Initially, these misunderstandings centered on some of the newcomers that Carter brought into the U.S. foreign policy machinery.These newcomers, many with ideas forged in the antiwar and civil rights movements of the 1960s, caused fears that Washington would de-emphasize its European ties to concentrate on what the Europeans consider a romantic involvement with the Third World.

In countries like France and Italy, where there is concern about the rise of Eurocommunism some leaders initially feared that the Carter people might start experimenting with closer ties to the West European Communist parties.

The main problem, though, involved human rights and the fear of Europeans that Washington's insistence on pressing that policy would antagonize the Soviet Union and undo the spirit of detente.

As U.S. officials are quik to point out, these fears proved groundless. In regard to Eurocommunism, the Carter administration, while eschewing the shrill hard-line stance of the Kissinger period, has given the Europeans no reason to believe it has any illusions about embracing communism in Western Europe.

Similary, by lowering its voice somewhat on the human rights issue, Washington has shown the Europeans that it can continue the dialogue with Moscow. In the process, many European leaders have been converted to the idea that a concern for human rights is a legitimate, innovative and morally porper subject of foreign policy.

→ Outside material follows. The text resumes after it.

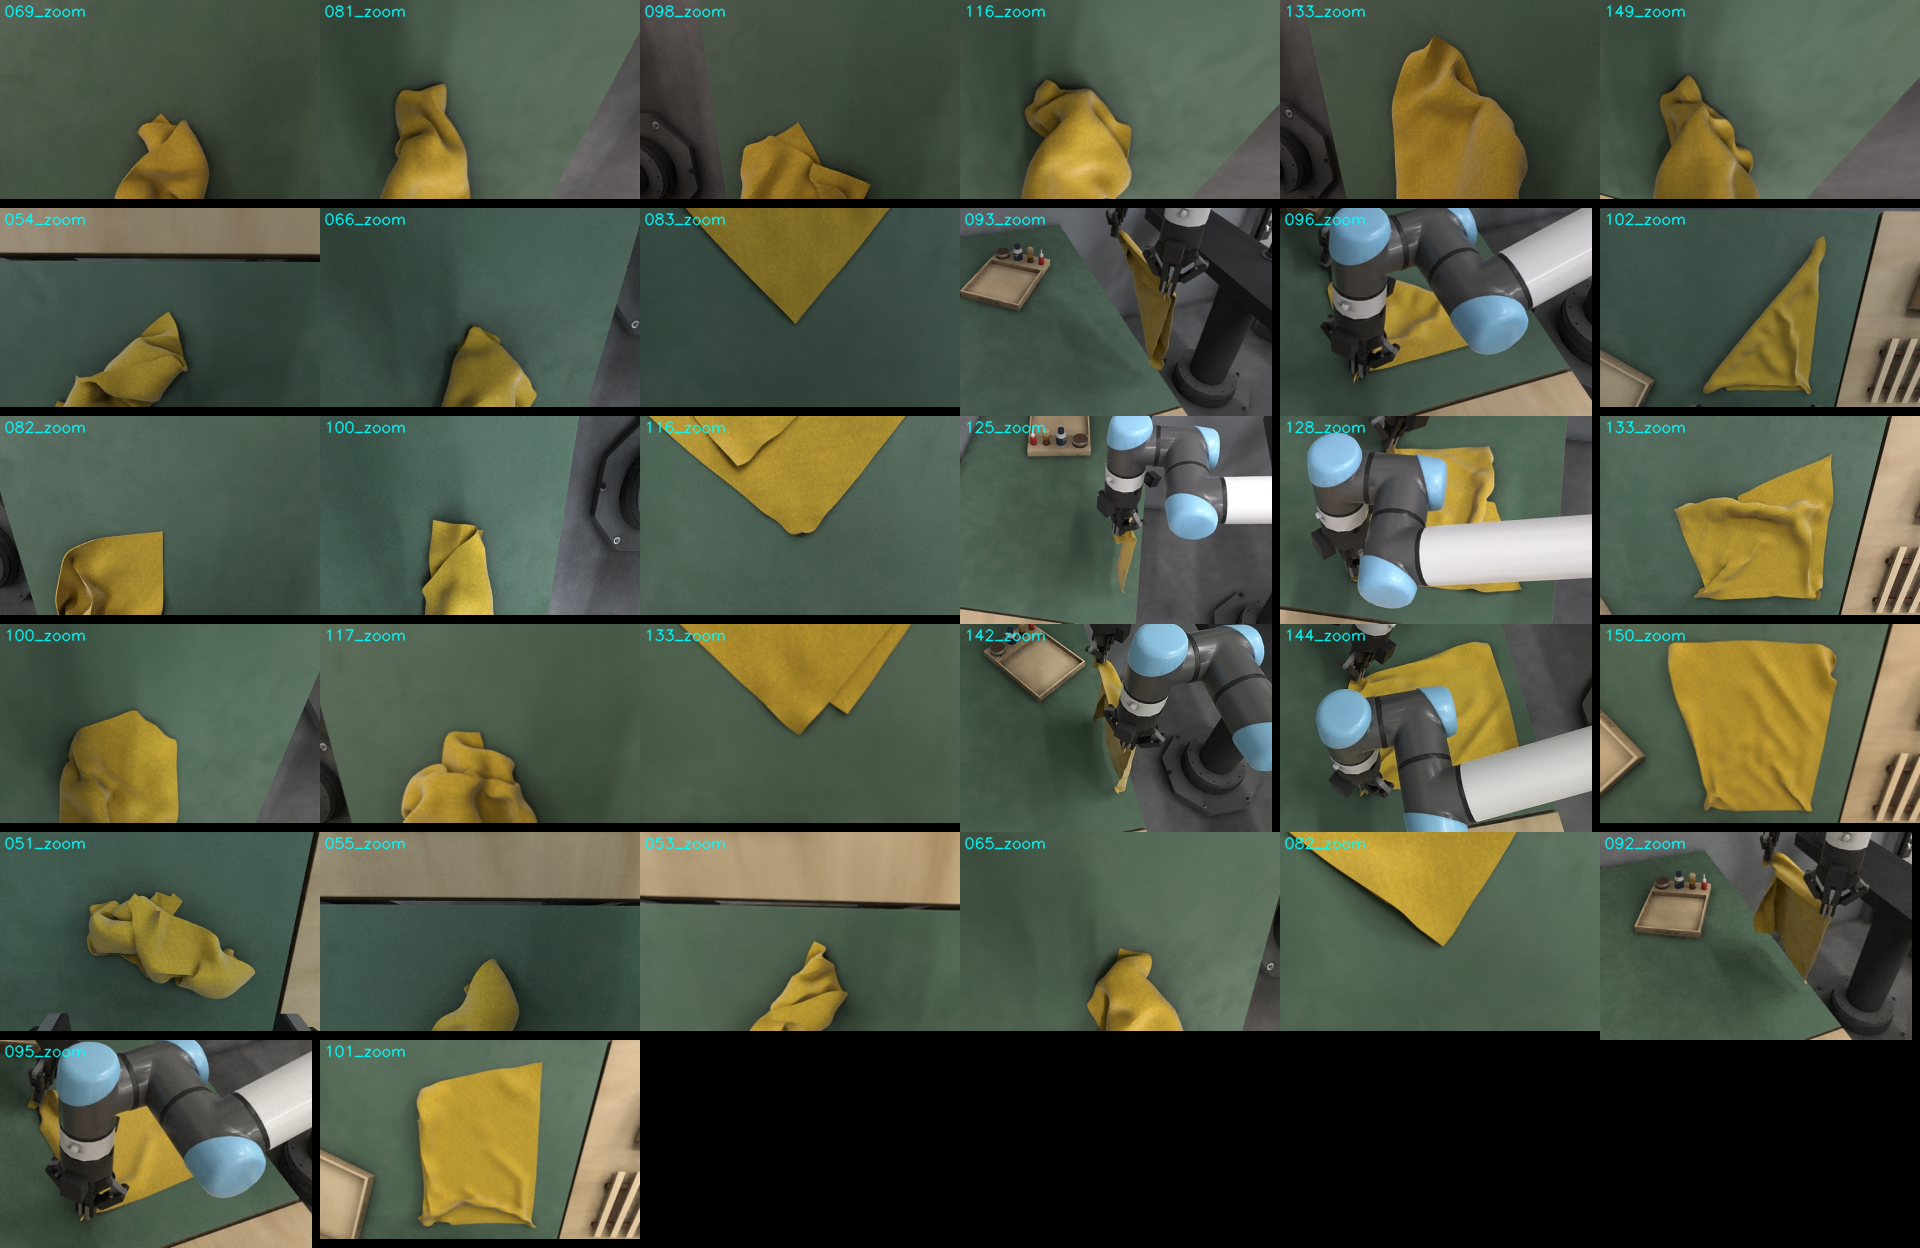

But, while many of the initial doubts have been swept aside, quite a few remain. At present, the most persistent seems to involve the fear - again most prevalent in West Germany - that Washington doesn't place a high enough priority on Europe.

Frequently, this concern is articulated by the complaint of Europeans that there is no "Europeanist" in the top levels of the Carter foreign policy team.

Although Vance has won considerable respect from his alliance counterparts, many remain unsure that he and the President are really interested in Europe. And, they argue, there is no one at the top who seems to be filling the Europeanist role fulfilled in the Democratic administrations of the 1960s by Under Secretary of State George Ball and in the Nixon and Ford years by Kissinger and his key aide, Helmut Sonnenfeldt.

The man the administration considers its top European expert - national security affairs adviser Zbigniew Brezezinski - is a Soviet affairs specialist whom many West European leaders regard as lacking a knowledge of, or feel for, their part of the continent.

Administration officials, while conceding that the proliferation of new faces has made the Europeans nervous about Washington's interest, insist that Carter, Vance and all other ranking administration policymakers are deeply concerned about keeping the Atlantic alliance healthy.

The President's interest, they note, is underscored by the fact that he is about to make his second trip this year to Europe and by still evolving plans to make the spring NATO meeting a heads-of-government summit in Washington.

Even more importantly, the officials add, Vance and others are doggedly pushing ahead to keep up their consultations with European officials and establish the close working relations that will gradually untie the knots of tension in U.S. European relations.

"During the Carter's first six months," one points out, "the main fear in Europe was that we would alienate the Russians and not be able to deal with them. In the second six months, that changed to fears that we were getting too close to the Russians and might make deals with them, over the heads of our European allies."

"That," he asserts, "proves two things' first, that we're never going to have a situation where relations with Europe will be completely harmonious and second, that we've made enough progress to at least show the Europeans that we're not the amateurs and hayseeds they thought we were."